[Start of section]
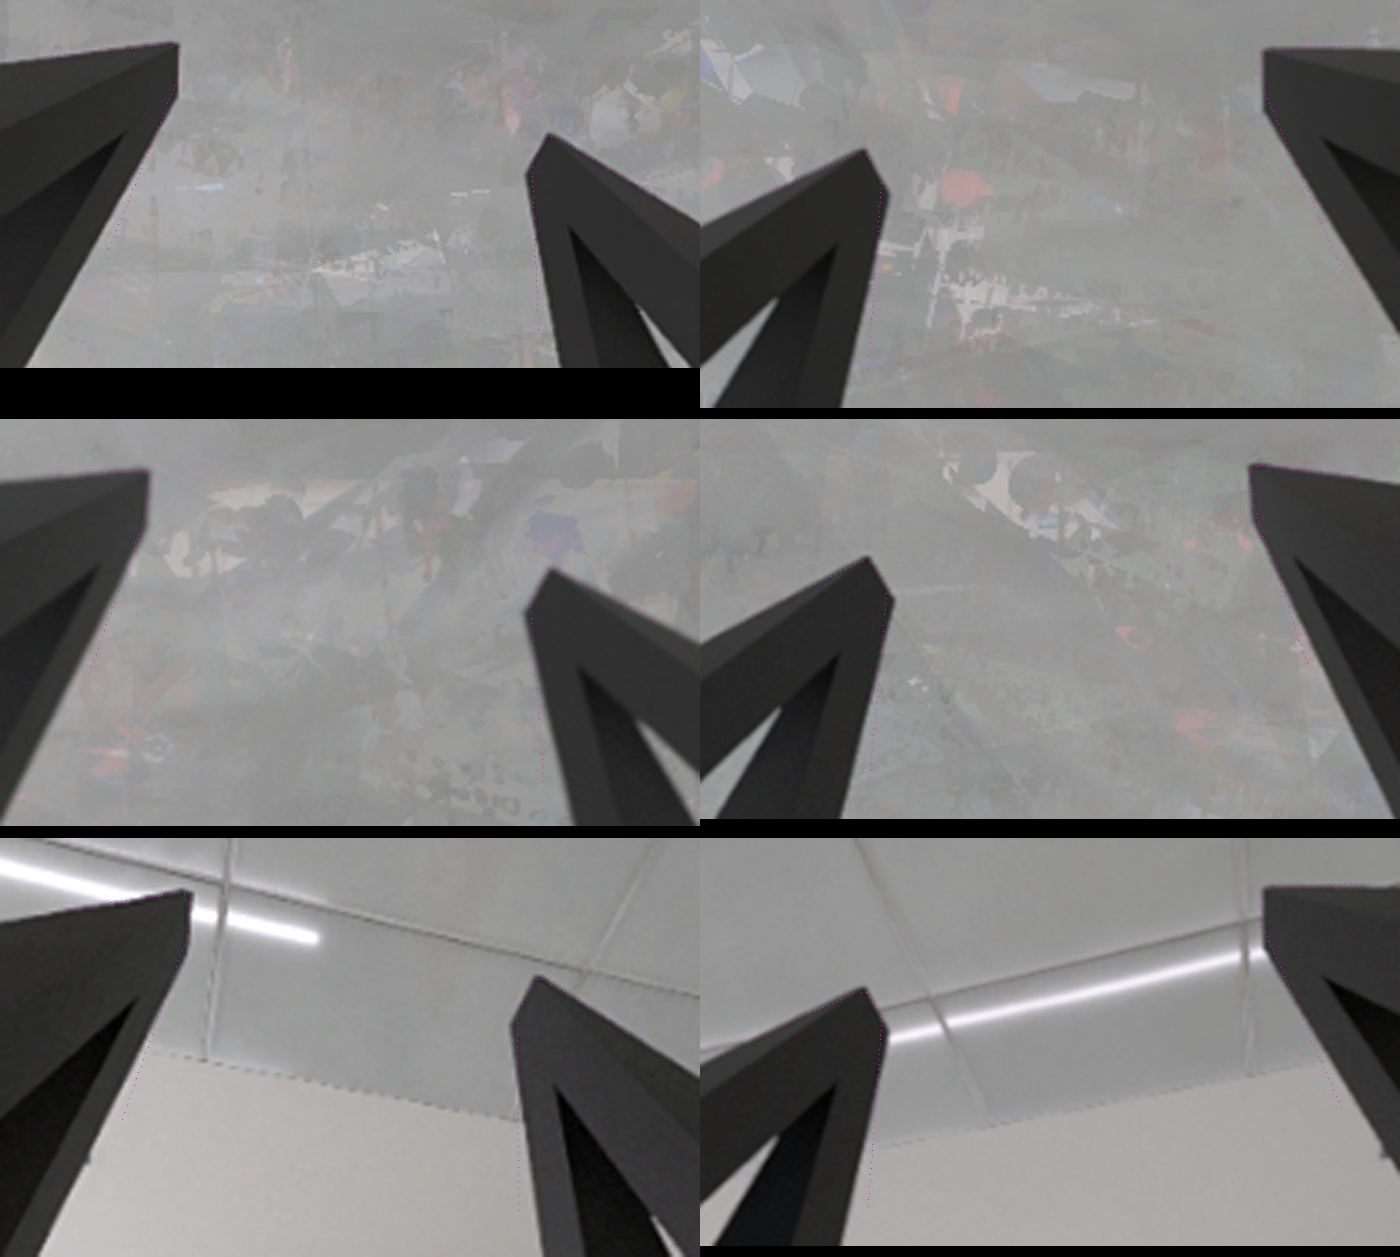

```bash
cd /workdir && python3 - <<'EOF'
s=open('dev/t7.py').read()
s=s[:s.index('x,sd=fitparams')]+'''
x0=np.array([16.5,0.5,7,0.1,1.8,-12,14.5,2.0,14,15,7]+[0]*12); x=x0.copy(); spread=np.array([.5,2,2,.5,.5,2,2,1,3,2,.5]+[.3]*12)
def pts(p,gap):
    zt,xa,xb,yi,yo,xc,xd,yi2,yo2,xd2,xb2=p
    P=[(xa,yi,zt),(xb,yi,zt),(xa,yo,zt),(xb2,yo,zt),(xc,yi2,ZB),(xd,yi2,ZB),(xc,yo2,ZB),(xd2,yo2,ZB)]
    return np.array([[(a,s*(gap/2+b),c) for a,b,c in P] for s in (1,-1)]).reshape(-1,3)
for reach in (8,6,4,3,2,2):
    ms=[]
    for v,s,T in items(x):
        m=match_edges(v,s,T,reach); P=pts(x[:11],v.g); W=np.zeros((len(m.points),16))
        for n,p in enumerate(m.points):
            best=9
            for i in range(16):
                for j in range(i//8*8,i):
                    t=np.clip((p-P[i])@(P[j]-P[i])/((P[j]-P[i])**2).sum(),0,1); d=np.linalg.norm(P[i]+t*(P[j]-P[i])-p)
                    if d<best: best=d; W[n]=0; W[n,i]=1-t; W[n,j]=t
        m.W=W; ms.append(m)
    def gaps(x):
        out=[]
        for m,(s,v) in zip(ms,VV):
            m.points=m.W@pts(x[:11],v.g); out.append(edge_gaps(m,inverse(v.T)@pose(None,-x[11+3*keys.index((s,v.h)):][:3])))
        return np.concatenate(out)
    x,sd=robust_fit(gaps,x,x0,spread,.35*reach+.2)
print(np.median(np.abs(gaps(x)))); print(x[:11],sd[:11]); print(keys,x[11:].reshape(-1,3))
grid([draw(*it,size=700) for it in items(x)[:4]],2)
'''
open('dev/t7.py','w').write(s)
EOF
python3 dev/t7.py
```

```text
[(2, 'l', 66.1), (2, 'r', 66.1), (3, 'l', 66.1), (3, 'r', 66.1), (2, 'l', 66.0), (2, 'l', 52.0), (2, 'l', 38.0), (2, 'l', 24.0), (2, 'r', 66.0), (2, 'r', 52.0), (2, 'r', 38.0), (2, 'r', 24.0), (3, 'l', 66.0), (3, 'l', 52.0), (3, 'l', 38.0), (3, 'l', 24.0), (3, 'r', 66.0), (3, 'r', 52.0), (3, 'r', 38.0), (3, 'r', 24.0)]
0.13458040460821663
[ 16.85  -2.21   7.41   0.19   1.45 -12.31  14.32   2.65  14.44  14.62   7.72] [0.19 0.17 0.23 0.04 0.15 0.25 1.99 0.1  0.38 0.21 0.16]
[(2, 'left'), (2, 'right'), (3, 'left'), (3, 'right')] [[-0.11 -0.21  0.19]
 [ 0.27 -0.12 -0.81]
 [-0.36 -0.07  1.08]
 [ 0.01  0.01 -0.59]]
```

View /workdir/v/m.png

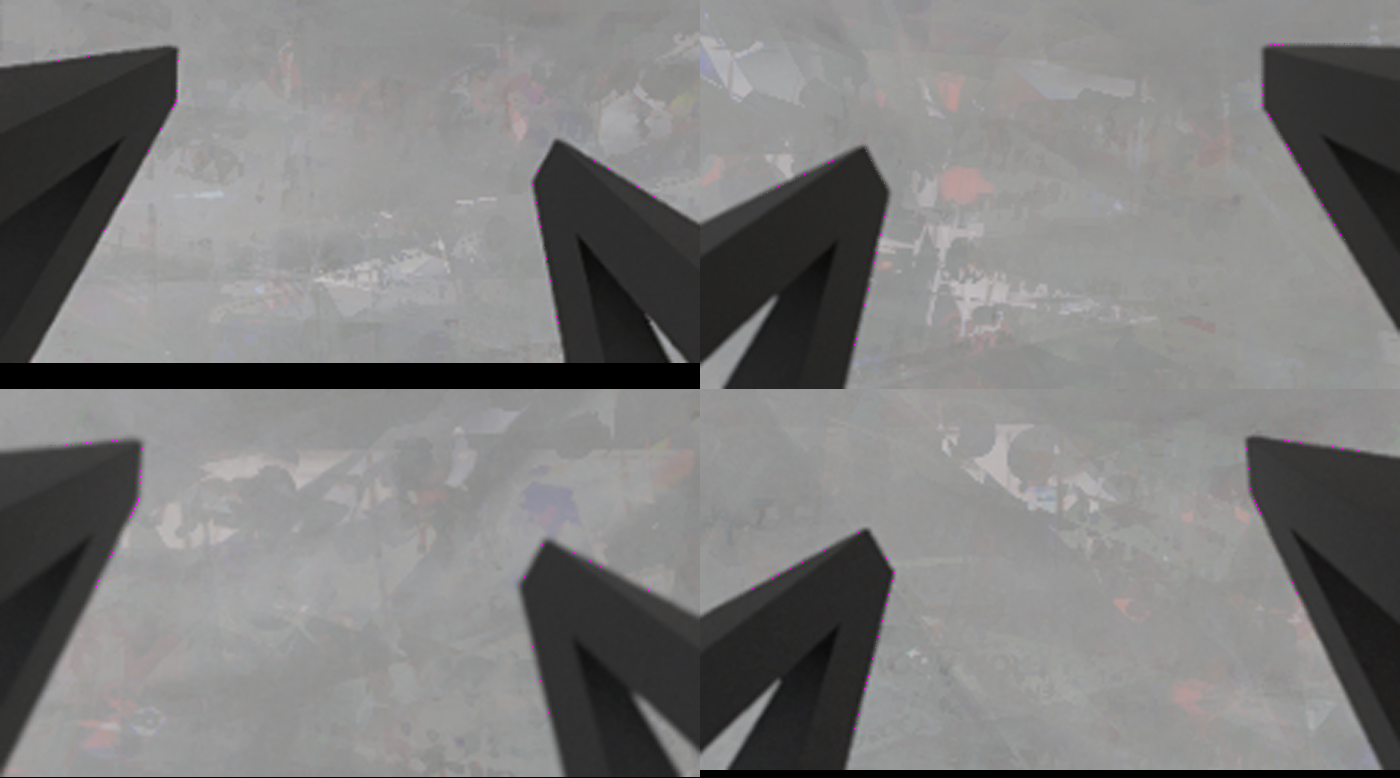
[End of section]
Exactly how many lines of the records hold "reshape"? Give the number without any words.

2